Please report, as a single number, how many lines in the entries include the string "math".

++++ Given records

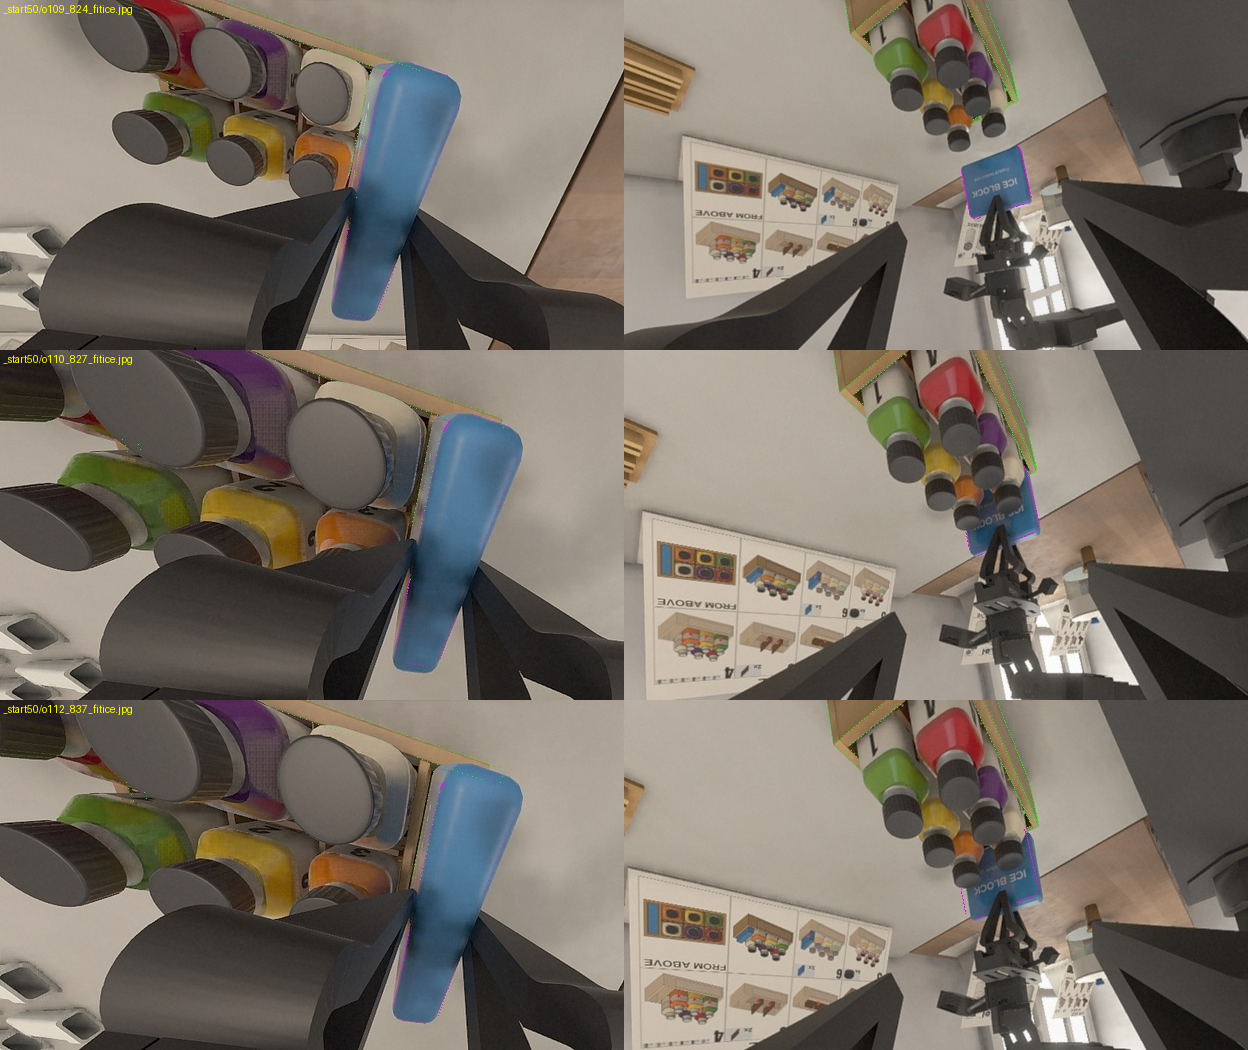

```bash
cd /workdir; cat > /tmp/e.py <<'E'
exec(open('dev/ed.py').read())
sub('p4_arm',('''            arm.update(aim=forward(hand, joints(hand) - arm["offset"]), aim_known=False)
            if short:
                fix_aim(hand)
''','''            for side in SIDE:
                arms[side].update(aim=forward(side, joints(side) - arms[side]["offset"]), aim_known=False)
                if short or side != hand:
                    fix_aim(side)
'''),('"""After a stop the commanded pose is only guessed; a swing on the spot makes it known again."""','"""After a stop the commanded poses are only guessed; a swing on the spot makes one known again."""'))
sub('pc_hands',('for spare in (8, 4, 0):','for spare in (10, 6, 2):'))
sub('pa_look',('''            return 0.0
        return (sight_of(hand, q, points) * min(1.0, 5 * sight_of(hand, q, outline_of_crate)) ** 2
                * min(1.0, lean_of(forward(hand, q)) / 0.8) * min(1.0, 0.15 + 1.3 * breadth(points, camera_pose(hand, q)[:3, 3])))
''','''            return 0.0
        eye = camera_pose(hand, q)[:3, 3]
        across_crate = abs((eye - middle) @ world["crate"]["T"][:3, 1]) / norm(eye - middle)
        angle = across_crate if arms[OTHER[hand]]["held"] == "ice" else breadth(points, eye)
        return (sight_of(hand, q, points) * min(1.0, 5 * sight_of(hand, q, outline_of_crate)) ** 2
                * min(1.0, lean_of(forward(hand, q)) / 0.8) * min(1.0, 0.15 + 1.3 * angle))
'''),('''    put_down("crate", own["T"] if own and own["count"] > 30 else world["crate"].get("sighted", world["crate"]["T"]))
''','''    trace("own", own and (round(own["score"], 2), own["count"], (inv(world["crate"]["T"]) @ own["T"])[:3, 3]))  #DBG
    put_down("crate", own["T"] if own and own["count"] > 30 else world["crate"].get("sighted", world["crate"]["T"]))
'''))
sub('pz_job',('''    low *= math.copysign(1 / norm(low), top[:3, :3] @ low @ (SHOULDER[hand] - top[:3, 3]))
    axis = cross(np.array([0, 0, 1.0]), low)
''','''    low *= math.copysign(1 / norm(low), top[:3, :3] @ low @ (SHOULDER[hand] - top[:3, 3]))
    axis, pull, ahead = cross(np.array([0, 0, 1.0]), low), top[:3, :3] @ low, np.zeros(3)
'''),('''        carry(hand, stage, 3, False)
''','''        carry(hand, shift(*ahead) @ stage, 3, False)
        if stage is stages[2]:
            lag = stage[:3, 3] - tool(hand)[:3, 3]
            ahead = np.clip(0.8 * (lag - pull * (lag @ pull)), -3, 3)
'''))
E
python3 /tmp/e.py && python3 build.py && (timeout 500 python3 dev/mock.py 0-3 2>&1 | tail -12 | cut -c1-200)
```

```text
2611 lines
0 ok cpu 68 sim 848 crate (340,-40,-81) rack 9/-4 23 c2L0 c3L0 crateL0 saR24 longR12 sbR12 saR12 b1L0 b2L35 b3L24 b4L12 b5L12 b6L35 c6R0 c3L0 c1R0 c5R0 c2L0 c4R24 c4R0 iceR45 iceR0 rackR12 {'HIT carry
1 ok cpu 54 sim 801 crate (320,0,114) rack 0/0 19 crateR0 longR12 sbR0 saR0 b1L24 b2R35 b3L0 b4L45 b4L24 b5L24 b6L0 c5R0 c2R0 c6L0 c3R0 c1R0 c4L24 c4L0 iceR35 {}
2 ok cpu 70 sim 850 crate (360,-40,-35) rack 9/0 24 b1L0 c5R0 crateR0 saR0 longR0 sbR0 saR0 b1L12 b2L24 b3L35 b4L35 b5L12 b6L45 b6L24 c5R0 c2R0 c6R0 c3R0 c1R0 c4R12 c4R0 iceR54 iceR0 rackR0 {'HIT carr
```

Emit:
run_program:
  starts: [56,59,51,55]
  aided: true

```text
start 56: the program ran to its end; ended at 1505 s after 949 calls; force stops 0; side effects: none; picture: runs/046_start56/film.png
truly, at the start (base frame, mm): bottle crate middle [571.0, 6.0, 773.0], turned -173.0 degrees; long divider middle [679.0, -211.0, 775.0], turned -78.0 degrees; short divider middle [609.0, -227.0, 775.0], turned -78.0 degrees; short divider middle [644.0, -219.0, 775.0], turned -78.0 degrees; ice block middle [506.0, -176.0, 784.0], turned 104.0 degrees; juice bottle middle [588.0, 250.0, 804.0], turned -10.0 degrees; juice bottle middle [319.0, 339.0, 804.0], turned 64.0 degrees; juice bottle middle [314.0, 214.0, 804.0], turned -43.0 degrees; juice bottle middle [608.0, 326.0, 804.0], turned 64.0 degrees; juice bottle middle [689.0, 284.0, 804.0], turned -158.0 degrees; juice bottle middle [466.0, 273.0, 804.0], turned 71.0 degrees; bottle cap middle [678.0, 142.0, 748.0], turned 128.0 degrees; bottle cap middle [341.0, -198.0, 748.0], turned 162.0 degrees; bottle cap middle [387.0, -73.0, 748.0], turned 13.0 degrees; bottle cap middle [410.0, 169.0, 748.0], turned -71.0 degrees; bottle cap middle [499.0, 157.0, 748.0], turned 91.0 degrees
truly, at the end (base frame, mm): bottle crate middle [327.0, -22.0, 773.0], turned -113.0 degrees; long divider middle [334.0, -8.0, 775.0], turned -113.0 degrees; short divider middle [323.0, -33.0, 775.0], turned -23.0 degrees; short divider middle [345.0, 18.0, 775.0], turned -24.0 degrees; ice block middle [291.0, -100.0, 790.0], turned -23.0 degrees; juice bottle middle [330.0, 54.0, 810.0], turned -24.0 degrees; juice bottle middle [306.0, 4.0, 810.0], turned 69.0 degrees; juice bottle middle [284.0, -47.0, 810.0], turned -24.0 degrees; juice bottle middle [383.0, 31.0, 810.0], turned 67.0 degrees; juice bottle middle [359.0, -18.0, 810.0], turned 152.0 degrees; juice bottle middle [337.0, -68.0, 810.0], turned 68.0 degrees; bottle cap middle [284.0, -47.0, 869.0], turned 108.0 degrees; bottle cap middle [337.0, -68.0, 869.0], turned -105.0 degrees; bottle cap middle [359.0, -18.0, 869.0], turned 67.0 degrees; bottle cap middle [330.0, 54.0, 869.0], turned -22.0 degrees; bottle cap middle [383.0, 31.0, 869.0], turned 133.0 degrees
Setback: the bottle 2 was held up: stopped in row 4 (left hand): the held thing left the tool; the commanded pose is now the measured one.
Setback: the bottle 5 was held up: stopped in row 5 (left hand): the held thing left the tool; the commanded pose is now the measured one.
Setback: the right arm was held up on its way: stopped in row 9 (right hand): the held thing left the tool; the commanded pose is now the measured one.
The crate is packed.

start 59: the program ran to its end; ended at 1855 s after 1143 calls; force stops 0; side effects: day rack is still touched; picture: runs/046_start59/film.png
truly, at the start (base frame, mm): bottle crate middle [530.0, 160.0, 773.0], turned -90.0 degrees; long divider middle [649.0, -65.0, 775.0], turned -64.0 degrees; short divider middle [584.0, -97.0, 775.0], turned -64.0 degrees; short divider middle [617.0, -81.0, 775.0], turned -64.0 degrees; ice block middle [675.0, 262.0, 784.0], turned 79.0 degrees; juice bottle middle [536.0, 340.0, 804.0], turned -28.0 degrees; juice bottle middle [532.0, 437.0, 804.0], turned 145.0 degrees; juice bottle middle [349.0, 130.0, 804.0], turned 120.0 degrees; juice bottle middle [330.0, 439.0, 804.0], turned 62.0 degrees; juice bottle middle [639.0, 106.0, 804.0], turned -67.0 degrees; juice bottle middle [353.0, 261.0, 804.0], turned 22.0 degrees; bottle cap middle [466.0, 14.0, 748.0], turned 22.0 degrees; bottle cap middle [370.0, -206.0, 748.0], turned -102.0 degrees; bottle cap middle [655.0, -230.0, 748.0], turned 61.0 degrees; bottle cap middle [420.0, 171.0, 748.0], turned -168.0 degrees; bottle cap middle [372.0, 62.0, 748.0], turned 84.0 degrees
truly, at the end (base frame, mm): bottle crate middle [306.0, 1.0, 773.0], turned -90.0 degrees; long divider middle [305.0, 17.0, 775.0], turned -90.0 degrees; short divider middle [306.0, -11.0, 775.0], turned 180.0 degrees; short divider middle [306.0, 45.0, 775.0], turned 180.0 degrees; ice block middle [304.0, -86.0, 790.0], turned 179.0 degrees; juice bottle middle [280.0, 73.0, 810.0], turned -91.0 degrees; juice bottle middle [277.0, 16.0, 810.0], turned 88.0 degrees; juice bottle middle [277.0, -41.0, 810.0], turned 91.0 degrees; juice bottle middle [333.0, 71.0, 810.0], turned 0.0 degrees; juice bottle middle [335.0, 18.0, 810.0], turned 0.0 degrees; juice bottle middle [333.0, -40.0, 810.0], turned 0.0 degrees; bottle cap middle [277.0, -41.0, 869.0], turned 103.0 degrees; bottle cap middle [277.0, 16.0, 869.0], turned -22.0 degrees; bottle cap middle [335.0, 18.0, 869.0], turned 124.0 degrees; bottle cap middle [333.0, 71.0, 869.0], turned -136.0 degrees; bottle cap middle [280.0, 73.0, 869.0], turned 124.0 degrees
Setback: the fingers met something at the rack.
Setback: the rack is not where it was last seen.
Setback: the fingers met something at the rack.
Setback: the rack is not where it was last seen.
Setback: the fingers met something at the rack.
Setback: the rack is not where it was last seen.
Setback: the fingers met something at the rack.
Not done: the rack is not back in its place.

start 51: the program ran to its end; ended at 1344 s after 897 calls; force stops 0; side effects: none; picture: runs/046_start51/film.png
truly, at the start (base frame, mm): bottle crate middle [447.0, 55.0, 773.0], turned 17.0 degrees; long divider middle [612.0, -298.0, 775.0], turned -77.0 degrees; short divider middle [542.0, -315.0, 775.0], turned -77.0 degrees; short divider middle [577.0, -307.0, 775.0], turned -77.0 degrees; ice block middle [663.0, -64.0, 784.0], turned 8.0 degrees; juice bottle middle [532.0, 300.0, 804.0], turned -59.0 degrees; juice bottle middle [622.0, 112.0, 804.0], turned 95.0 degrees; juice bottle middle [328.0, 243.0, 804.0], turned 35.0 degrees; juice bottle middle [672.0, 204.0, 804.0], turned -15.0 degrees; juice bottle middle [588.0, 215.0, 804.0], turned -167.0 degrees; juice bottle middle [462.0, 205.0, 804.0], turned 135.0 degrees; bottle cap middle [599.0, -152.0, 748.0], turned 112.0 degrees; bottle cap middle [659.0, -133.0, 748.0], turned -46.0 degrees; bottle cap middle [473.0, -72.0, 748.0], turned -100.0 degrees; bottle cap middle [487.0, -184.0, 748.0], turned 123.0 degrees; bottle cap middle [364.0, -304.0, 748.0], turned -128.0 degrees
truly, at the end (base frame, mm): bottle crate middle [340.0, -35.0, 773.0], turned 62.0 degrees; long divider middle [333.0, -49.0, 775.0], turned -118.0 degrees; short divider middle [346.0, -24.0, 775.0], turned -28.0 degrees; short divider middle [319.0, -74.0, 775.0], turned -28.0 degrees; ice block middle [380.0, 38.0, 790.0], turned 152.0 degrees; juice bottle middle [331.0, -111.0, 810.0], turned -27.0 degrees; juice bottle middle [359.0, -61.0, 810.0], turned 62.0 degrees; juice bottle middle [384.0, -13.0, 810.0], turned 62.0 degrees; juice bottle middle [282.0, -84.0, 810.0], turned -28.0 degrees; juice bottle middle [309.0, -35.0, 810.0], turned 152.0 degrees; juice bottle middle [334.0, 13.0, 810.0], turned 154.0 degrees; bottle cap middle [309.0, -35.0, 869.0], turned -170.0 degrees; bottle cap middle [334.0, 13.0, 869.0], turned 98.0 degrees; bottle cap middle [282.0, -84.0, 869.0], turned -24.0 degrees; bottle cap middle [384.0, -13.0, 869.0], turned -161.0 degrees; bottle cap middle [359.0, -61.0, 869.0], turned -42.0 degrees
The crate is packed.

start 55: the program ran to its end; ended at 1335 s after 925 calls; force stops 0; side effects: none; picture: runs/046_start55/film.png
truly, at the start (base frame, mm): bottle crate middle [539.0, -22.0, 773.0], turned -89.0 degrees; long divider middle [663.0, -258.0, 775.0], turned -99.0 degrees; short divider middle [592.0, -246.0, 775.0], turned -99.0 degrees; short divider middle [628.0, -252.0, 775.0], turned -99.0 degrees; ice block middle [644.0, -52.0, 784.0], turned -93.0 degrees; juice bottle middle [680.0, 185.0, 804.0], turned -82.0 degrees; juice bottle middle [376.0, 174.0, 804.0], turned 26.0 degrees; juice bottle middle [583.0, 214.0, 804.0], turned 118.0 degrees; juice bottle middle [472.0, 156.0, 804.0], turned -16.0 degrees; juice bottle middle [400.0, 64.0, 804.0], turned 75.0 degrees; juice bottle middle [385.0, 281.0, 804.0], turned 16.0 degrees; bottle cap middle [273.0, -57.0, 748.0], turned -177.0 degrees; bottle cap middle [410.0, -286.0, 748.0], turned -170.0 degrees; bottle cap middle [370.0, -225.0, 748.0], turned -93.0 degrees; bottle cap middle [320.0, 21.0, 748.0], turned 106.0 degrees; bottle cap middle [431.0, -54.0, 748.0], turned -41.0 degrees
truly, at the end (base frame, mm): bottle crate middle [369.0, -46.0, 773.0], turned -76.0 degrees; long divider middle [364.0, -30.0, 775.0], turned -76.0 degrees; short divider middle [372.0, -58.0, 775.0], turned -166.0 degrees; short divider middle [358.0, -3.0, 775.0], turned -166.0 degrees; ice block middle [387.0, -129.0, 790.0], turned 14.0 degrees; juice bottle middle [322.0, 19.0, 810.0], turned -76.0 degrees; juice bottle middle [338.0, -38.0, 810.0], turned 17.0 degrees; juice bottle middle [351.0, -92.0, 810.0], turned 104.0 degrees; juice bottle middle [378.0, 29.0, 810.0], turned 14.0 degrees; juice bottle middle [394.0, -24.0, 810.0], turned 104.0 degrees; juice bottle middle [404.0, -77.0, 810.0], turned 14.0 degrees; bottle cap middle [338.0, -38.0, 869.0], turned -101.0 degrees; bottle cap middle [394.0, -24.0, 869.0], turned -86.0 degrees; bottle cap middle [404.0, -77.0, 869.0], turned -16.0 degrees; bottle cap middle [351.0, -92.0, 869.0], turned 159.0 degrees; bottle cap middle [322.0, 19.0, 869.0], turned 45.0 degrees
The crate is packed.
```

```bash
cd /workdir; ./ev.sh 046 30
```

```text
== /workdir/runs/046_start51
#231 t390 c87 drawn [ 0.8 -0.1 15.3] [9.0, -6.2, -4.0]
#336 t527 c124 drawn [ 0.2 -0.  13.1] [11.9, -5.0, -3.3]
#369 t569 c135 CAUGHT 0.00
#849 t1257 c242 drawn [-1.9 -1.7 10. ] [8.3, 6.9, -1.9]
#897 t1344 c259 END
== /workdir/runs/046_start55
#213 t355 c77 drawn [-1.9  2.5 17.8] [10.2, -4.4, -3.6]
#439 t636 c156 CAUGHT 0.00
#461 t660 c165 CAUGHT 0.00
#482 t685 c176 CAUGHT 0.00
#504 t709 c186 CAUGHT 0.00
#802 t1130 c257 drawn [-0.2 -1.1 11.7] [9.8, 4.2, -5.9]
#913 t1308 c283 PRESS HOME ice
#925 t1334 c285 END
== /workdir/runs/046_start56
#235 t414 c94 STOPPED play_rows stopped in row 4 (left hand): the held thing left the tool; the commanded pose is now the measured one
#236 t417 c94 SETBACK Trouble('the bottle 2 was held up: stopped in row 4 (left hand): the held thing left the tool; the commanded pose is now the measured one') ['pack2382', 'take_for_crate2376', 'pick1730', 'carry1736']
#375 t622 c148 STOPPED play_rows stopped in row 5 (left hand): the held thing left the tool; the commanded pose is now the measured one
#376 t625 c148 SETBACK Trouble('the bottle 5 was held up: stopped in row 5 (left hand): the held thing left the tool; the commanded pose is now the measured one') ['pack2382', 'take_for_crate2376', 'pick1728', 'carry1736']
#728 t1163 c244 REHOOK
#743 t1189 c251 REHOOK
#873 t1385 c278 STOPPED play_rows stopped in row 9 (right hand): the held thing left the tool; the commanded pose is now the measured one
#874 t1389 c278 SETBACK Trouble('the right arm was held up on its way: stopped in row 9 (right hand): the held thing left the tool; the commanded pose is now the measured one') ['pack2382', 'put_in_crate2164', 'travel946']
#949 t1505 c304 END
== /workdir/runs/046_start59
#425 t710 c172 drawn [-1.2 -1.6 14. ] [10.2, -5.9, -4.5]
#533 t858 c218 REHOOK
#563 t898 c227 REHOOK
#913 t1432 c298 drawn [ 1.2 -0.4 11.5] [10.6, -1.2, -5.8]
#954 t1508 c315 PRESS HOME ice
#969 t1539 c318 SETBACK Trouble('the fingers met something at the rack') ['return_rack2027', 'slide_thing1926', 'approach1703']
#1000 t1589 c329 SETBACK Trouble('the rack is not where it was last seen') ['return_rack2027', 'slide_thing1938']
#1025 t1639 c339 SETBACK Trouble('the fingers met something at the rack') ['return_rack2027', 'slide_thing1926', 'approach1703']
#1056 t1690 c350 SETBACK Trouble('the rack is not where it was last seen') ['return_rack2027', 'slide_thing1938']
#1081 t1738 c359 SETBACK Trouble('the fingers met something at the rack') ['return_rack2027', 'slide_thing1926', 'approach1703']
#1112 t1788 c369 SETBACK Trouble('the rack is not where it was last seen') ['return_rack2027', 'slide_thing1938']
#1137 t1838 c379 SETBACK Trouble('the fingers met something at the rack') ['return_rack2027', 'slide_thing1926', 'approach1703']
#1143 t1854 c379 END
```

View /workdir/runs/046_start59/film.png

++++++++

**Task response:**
2